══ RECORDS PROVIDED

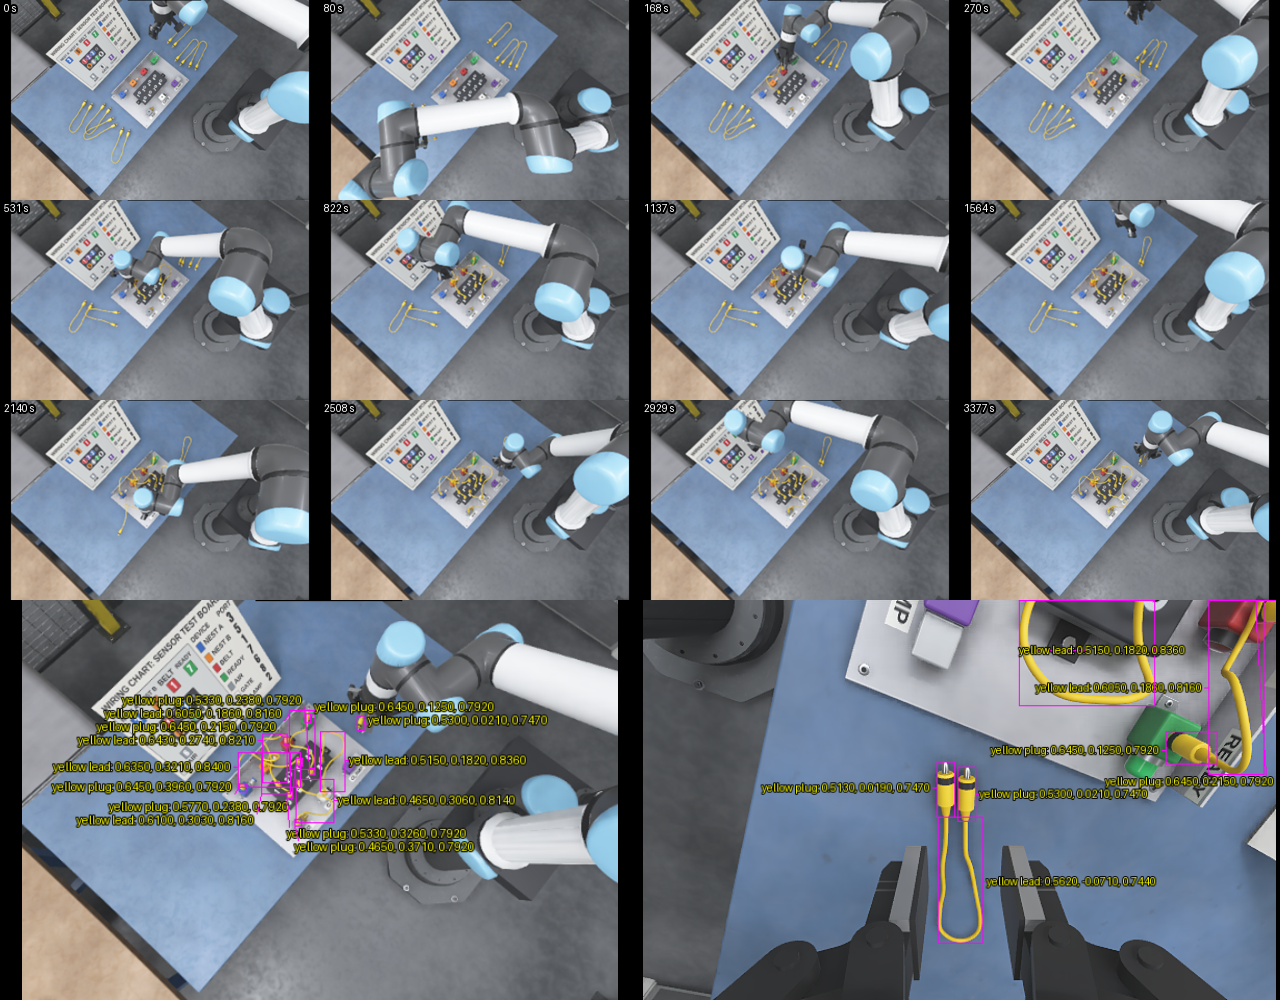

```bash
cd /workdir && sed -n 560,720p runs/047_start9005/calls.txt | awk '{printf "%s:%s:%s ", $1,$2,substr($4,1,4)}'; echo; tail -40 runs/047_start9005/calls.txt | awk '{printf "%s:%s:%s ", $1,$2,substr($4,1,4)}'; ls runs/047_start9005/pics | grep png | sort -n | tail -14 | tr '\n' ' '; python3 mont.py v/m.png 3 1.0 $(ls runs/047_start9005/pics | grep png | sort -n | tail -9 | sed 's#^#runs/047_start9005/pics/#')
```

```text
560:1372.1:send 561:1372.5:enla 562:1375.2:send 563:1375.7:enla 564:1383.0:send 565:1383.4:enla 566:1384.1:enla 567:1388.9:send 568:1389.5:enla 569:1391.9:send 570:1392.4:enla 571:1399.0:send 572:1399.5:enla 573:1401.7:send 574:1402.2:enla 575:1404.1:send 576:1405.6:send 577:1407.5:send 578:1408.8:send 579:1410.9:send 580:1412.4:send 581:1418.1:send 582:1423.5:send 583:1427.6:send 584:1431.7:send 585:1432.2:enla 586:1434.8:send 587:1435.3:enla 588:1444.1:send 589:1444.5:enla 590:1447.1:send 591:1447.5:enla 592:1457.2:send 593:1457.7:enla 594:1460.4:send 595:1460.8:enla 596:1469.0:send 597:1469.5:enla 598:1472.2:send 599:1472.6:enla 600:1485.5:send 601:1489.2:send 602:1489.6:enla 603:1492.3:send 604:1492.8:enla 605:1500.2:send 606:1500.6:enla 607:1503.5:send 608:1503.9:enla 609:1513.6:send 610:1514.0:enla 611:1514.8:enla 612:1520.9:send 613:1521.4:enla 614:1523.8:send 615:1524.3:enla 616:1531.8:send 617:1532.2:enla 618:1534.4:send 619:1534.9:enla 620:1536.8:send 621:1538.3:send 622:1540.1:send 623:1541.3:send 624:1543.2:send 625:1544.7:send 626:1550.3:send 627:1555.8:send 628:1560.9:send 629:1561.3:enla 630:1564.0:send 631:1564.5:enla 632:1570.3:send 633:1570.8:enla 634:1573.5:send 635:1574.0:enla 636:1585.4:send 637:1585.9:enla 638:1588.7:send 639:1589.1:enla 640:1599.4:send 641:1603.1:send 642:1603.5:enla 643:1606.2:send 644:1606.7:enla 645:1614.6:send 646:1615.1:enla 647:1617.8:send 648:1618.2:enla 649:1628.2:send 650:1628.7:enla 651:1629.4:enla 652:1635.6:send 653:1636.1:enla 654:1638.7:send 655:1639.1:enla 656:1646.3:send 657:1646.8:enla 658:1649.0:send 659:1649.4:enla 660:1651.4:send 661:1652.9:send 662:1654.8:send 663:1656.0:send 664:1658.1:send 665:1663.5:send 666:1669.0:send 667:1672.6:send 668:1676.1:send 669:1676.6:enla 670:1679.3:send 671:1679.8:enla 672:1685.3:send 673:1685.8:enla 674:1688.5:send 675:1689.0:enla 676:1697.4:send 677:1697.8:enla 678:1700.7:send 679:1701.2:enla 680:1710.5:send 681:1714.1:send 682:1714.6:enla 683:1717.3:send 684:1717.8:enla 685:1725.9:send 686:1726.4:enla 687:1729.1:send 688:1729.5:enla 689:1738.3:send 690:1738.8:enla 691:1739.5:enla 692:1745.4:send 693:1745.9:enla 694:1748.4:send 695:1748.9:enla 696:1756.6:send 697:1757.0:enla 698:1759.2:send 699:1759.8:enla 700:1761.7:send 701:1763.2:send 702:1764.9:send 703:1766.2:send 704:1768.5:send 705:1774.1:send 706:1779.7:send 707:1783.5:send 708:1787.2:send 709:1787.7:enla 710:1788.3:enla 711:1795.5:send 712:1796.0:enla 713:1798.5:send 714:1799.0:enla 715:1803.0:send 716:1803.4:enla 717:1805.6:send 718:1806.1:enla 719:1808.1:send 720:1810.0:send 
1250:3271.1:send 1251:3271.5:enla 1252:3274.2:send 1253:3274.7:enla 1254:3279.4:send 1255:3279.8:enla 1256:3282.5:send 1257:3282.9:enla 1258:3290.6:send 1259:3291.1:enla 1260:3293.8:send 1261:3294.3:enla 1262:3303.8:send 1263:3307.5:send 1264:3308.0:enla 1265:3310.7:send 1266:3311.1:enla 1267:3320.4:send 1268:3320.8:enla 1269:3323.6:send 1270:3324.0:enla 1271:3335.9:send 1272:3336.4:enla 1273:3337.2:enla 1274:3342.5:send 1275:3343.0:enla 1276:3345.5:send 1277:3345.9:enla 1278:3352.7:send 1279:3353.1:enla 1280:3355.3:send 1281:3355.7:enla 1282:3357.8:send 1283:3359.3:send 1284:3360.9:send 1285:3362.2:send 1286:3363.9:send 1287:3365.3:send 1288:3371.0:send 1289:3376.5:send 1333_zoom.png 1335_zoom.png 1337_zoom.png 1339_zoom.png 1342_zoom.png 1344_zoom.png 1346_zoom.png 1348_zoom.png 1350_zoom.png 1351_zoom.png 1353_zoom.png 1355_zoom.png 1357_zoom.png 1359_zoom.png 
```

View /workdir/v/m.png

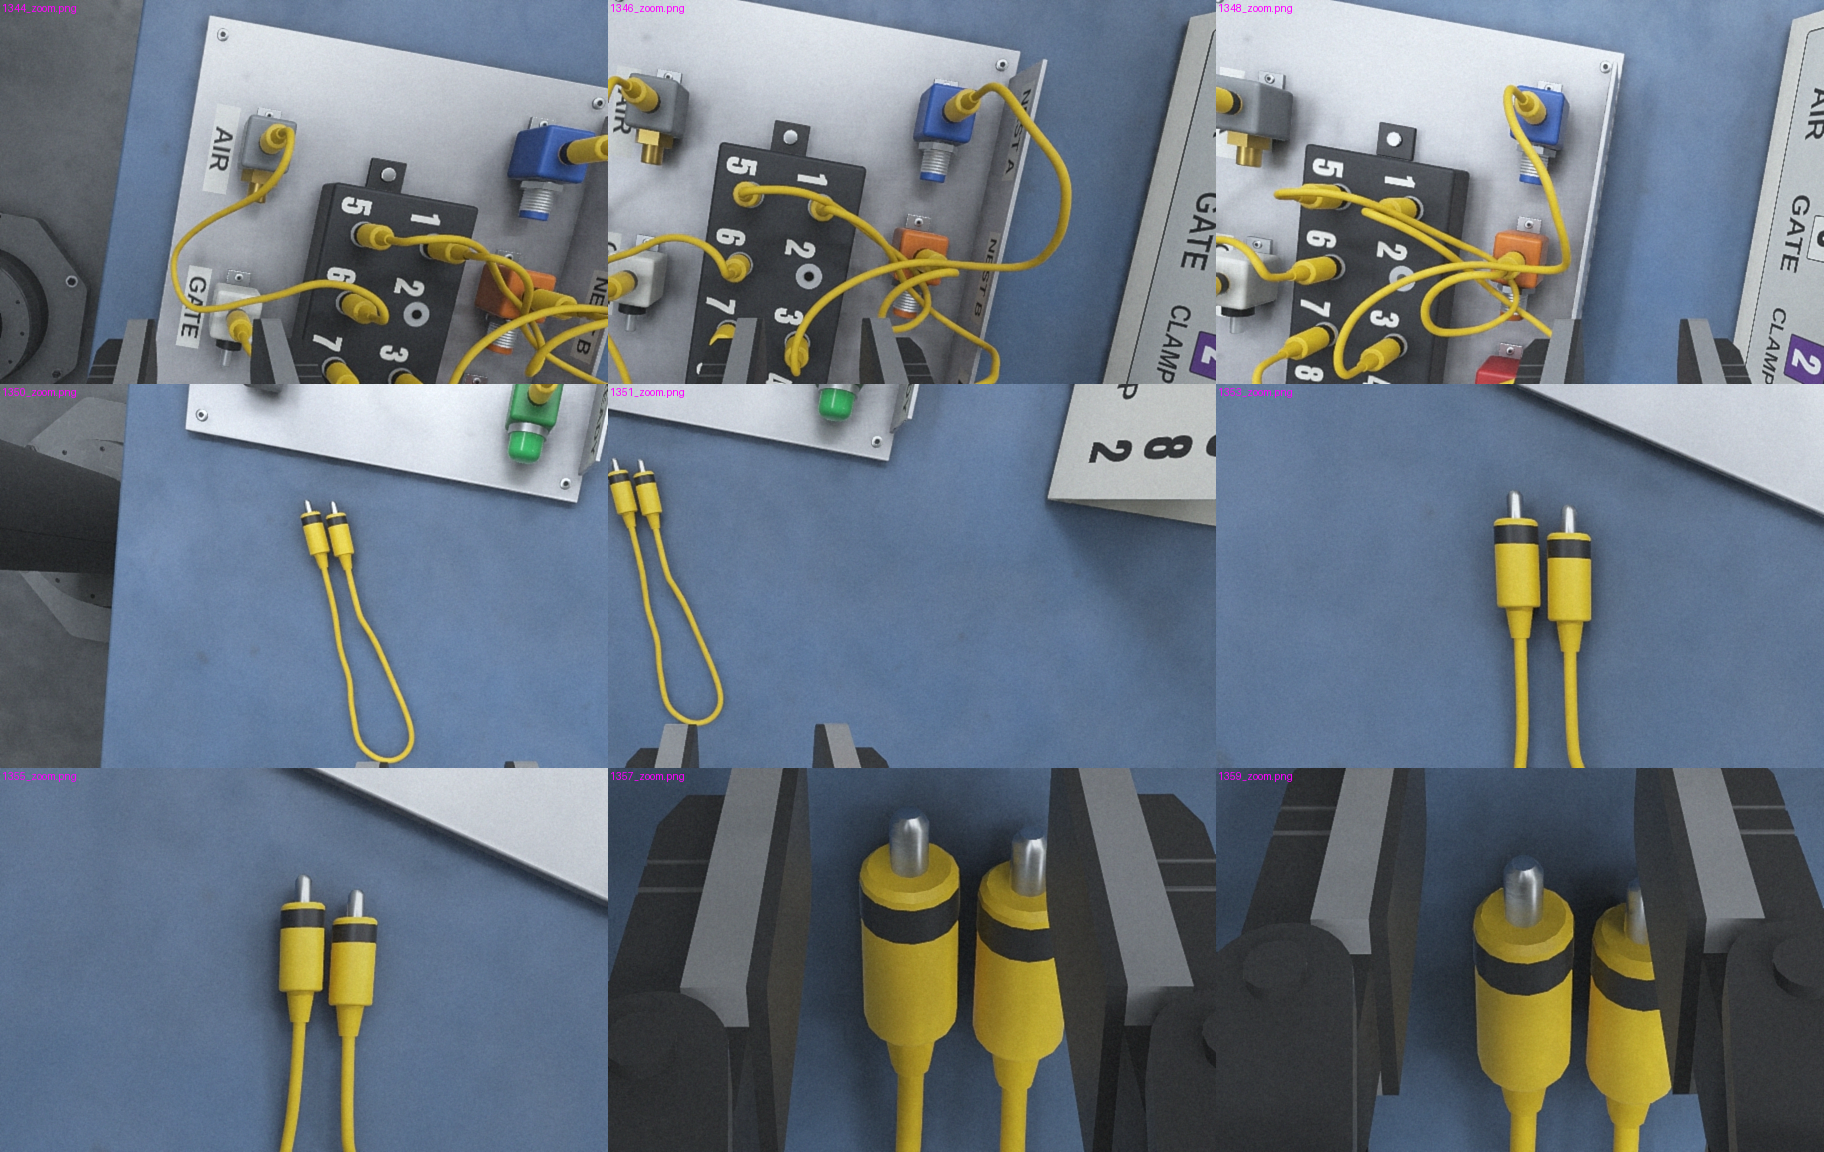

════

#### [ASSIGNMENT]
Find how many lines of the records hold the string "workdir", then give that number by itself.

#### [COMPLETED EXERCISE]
2